One of the first journal entries I ever wrote as a child, was of a trip with my mother to Haw Par Villa. I was four-years old in 1991 and Haw Par Villa was one of the most popular theme parks in Singapore. It was the Resorts World of the 1980s – a place where kids would visit and return to school with stories to overwhelm their friends the next day.
Aside from the slow boat ride entering the Dragon’s Mouth through a 60-metre long trail to visit the dioramas of the “Ten Courts of Hell”, there was also a rollercoaster-flume ride that could possibly be the most adrenaline-pumping ride of that time. Visitors would sit in a flume that meanders past “mountains” and through “rivers”, climaxing at a huge drop at the end where the flume finally splashes into a pool of water. What’s also unforgettable is the amphitheater which hosts regular performances of mystical Chinese legends adapted into English. “The play was about mother-earth and her children of the different elements. They tried to find harmony with each other for peace in the universe,” the four-year-old me noted in my journal. I could still remember running down the theatre stairs, trying to steal a touch of the performers’ costume.
Still vivid in my mind was also the long queue for visitors to have their photographs taken dressed in fancy ancient Chinese costumes. I pestered my mother to let me have a photo taken in a princess costume. My frugal mother found two-dollars too costly during that time, and a staged photograph was too impractical for keep-sake. “It would be better if we took the photographs ourselves,” she responded. I agreed and left Haw Par Villa more than satisfied. Who knew more than twenty-four years later, my mother’s words proved right! As we took out photographs from my family photo album for Singapore Snaps, wonderful memories of my childhood came pouring back.
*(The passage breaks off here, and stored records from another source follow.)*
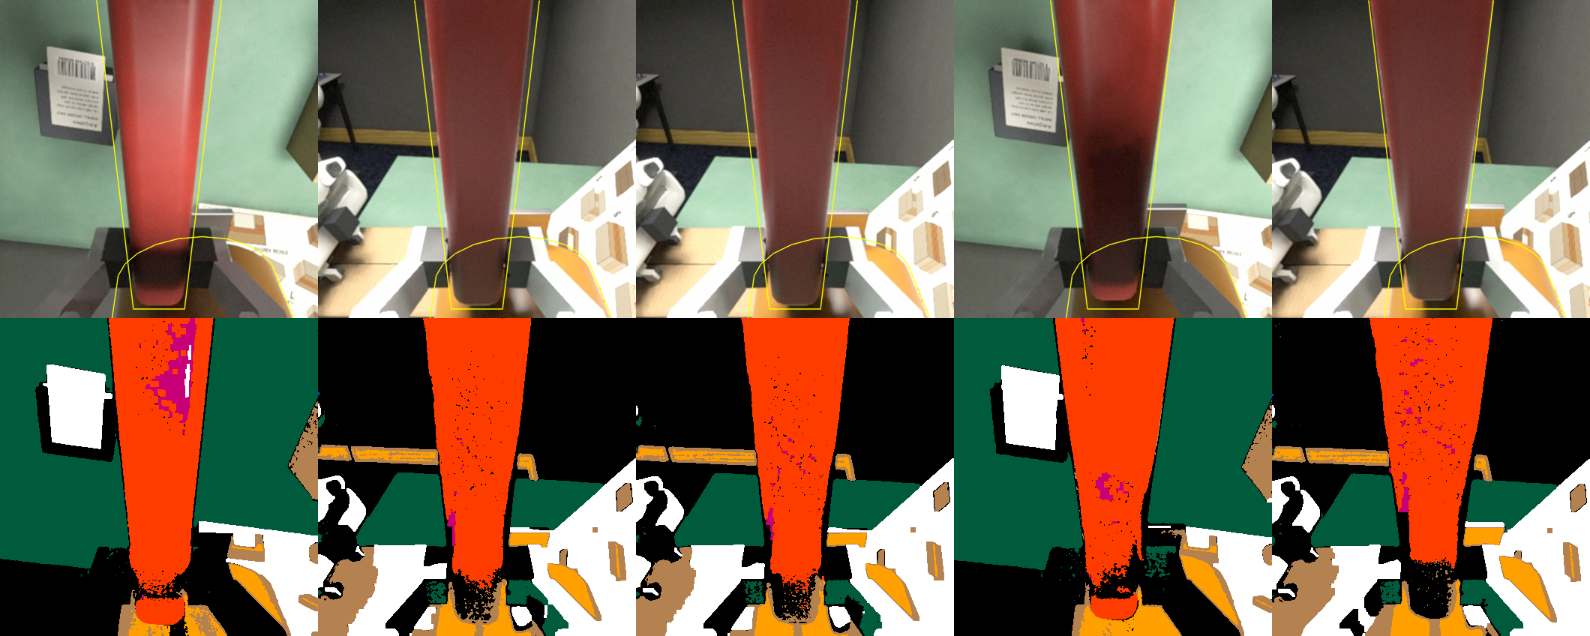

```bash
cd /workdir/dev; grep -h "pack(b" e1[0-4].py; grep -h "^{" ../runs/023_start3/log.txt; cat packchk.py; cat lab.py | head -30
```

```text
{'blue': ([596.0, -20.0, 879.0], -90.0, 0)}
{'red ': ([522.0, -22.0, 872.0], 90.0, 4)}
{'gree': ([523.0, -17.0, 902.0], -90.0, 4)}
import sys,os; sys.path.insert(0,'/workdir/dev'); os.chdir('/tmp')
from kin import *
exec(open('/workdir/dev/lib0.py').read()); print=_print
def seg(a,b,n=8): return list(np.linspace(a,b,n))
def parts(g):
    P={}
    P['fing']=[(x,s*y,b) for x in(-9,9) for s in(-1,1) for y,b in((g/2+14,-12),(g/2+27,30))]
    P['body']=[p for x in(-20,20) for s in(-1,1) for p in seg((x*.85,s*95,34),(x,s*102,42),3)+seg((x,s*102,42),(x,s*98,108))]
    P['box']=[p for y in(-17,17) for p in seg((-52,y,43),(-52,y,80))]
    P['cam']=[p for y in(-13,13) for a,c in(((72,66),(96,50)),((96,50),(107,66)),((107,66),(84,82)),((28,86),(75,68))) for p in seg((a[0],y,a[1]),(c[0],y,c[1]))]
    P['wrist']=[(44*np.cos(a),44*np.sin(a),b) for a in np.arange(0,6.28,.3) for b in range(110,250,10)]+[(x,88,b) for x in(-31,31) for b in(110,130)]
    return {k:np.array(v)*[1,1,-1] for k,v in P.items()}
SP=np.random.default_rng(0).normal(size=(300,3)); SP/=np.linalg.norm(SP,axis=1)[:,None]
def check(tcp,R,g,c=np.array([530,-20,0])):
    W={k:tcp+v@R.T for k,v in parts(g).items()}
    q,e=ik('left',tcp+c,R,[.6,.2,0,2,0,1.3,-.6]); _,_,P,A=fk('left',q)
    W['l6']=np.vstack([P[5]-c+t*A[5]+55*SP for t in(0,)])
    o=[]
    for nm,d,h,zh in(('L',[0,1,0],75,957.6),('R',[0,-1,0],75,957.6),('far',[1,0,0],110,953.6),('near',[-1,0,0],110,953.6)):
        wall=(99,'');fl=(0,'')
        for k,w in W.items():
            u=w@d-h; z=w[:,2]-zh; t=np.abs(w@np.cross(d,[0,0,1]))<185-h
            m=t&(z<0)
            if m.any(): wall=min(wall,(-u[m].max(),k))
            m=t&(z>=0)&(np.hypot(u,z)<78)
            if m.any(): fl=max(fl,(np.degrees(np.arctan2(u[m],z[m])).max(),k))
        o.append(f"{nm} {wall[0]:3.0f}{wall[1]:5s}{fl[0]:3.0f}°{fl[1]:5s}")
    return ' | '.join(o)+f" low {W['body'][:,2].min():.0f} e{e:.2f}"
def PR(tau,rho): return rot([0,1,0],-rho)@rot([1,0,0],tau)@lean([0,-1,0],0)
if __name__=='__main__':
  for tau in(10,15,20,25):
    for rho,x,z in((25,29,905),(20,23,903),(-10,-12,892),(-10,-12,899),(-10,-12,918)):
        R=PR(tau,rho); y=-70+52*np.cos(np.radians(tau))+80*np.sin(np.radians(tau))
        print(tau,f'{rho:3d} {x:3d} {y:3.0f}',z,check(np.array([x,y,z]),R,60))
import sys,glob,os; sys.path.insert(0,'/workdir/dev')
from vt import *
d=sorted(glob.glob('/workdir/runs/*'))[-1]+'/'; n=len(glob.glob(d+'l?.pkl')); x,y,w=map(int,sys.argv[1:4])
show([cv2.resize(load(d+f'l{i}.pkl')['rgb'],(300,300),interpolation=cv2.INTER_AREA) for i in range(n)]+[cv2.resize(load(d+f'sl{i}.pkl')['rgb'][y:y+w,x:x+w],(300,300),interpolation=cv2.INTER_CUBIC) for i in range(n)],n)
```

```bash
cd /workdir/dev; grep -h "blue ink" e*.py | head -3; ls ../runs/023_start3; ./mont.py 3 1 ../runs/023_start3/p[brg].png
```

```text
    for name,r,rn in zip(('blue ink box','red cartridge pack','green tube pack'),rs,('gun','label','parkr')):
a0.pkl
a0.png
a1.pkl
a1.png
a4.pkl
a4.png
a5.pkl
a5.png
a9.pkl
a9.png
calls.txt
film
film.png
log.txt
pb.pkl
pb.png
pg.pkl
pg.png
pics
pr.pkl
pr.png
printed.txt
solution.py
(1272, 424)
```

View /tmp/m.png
Like a wild card, the Singapore Snaps team had found hundreds of photographs that other families took at Haw Par Villa over the years. Seeing how this collection of photographs document and depict the park through time, these photographs are definitely one of the best tokens from the theme park in its heyday.
Though its dioramas portray mainly Chinese legends and folklore relating to Confucian values, Singaporeans from different heritages visited Haw Par Villa. It was a place for families and friends to gather and spend quality time with each other. There is no doubt Haw Par Villa captured our imaginations, and is a surrealistic yet fantastical escape from the city life.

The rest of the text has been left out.